Симметрия желаний (Нево) - страница 183

Лохматая хозяйская собака схватила с тарелки пирожное, и все расхохотались. Я не сразу понял, что смеются не надо мной, а над собакой. Но подумал, что они вполне могли бы посмеяться и надо мной. Участники семинара брали слово по часовой стрелке, и у всех – так мне казалось – жизнь была интереснее, чем у меня, писательский опыт богаче и одежда нарядней.

Единственным исключением оказалась довольно робкая девушка, которая с опозданием приехала из Иерусалима и, когда ее попросили представиться, еле слышно сказала, что не может так сразу. Может, позже, когда немного освоится.

Преподаватель оставил ее в покое и рассказал о первом семинаре, в котором участвовал как студент двадцать лет назад, и о жестокости, с какой его согруппники раскритиковали первый же зачитанный им текст. В нашей группе, сказал он, жестокости не будет. У нас будет честная, но уважительная критика.

Говорил он мягко и производил гораздо более приятное впечатление, чем мужские персонажи его книг.

«Вот видишь? – Я изо всех сил сдерживал желание встать и уйти, мучившее меня с той минуты, как я сел на диван. – Хватит зажиматься. Попробуй хоть раз в жизни целиком отдаться чему-то».

Я продержался около получаса, пока не настала моя очередь рассказать одну правдивую и одну выдуманную истории. Никто, кроме робкой девушки, не поверил в историю о похищении, свидетелями которого были мы с Офиром, и я затосковал. «Хоть бы здесь оказался кто-нибудь из моих друзей, – думал я. – Я бы не чувствовал себя таким лишним. Таким чужим».

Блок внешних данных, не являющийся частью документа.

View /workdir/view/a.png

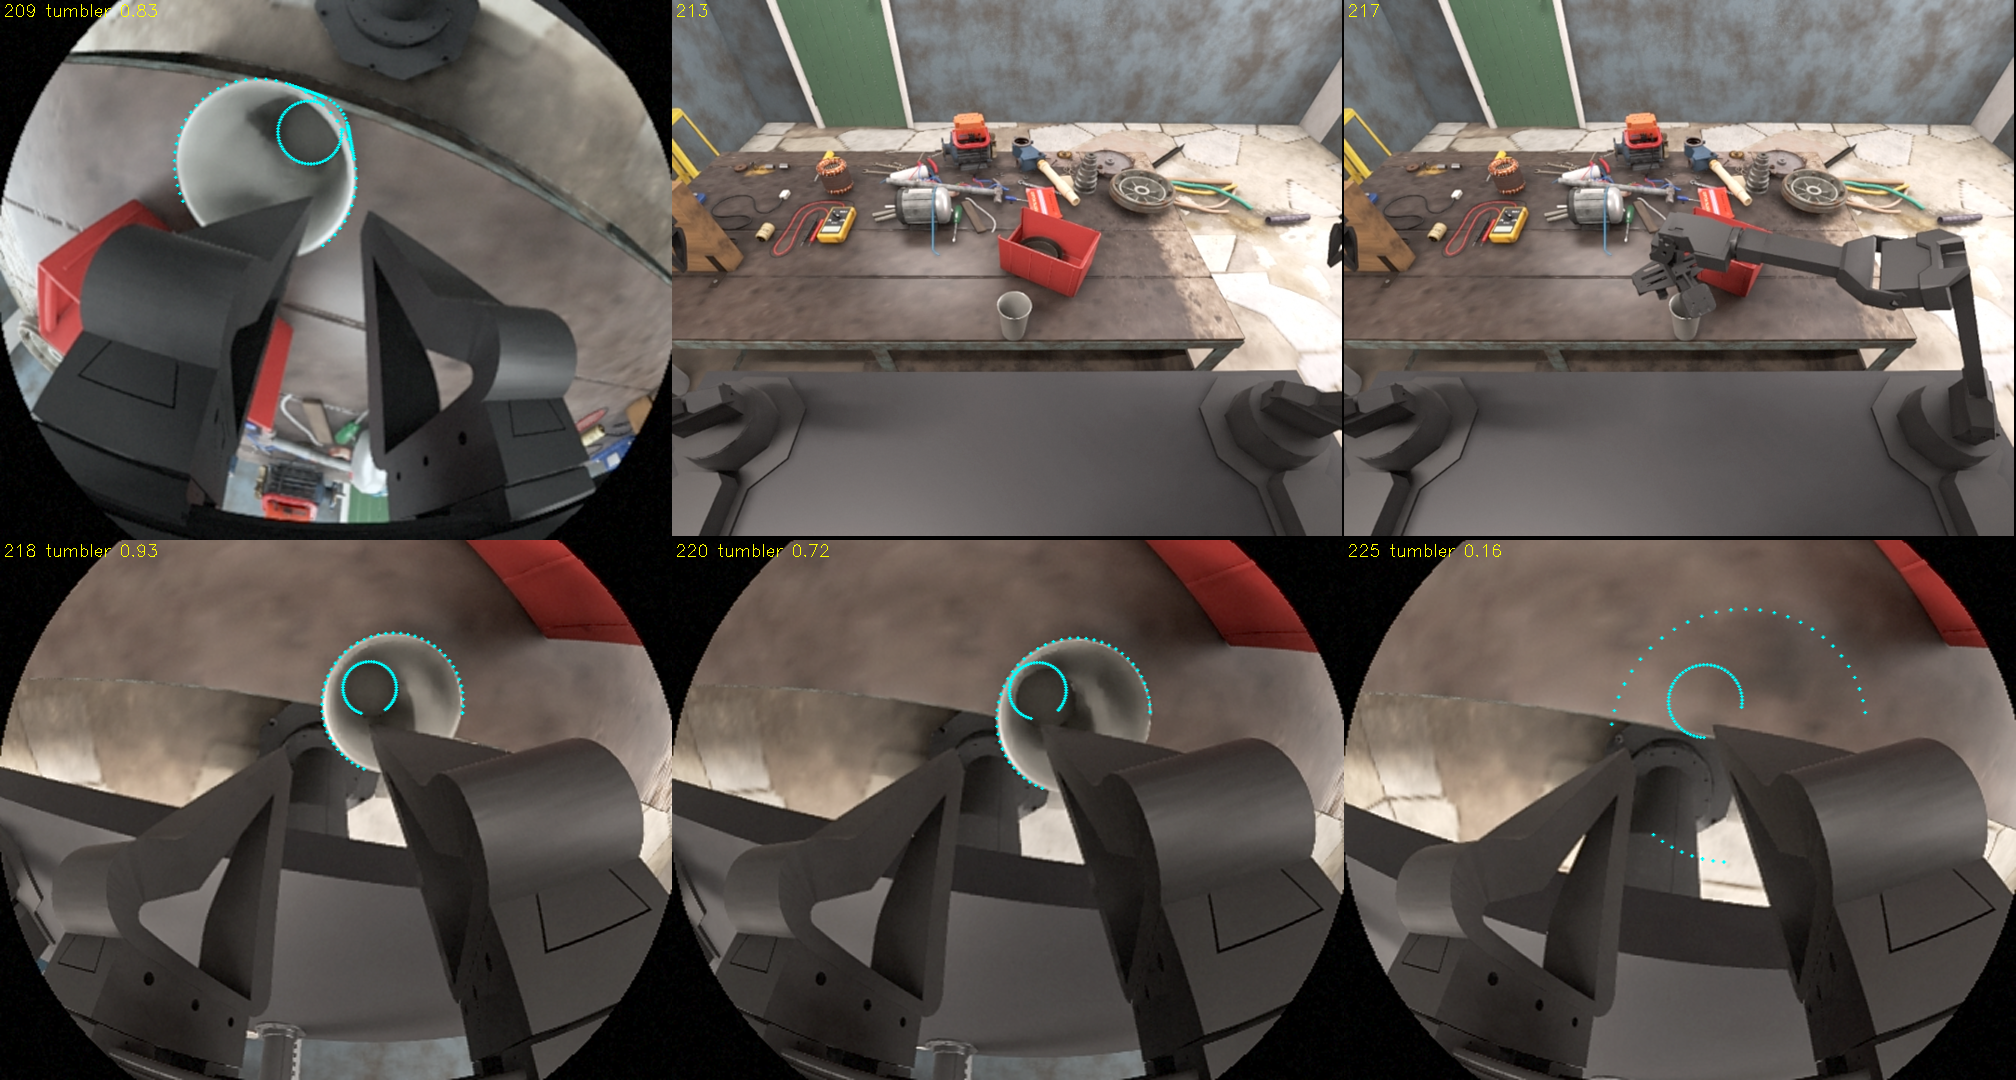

Потом преподаватель попросил нас записать один из рассказов, и все, кроме меня, схватились за ручки, а я окончательно решил, что больше сюда не приду.

Я откинулся на спинку дивана с облегчением, которое дарит признание собственного поражения, и вдруг сообразил, почему квартира кажется мне такой знакомой. Я уже сидел однажды в этой гостиной – в последний День независимости перед армией, когда Черчилль пошел в спальню с художницей Аталией, а Офир с Амихаем, устав от своих споров, уснули рядом со мной на диване.

«Даже эта квартира с тех пор изменилась, – подумал я. – А я? Прошло тринадцать лет, а я опять торчу в чужой гостиной и жду, когда все закончится и я наконец смогу отправиться домой».

В конце семинара преподаватель раздал нам листки с домашним заданием, и из чистой вежливости я взял один. Я собирался выбросить его, как только вернусь домой, вместе со списком телефонов участников семинара. Но дома на меня напала тоска, такая черная, такая горькая, такая отчаянная, какой я в жизни не испытывал. Мне ни за что не написать книгу. Не о чем мне писать. Но даже если я придумаю, о чем писать, я понятия не имею, как это делать. Меня согнуло от боли. На следующем чемпионате я зачитаю три свои мечты о Яаре и вместе со всеми посмеюсь над собой. Но зачем тянуть? Надо, не дожидаясь чемпионата, покончить с этой изнурительной унизительной мукой под названием жизнь. Так я избавлю себя от многих неудобств.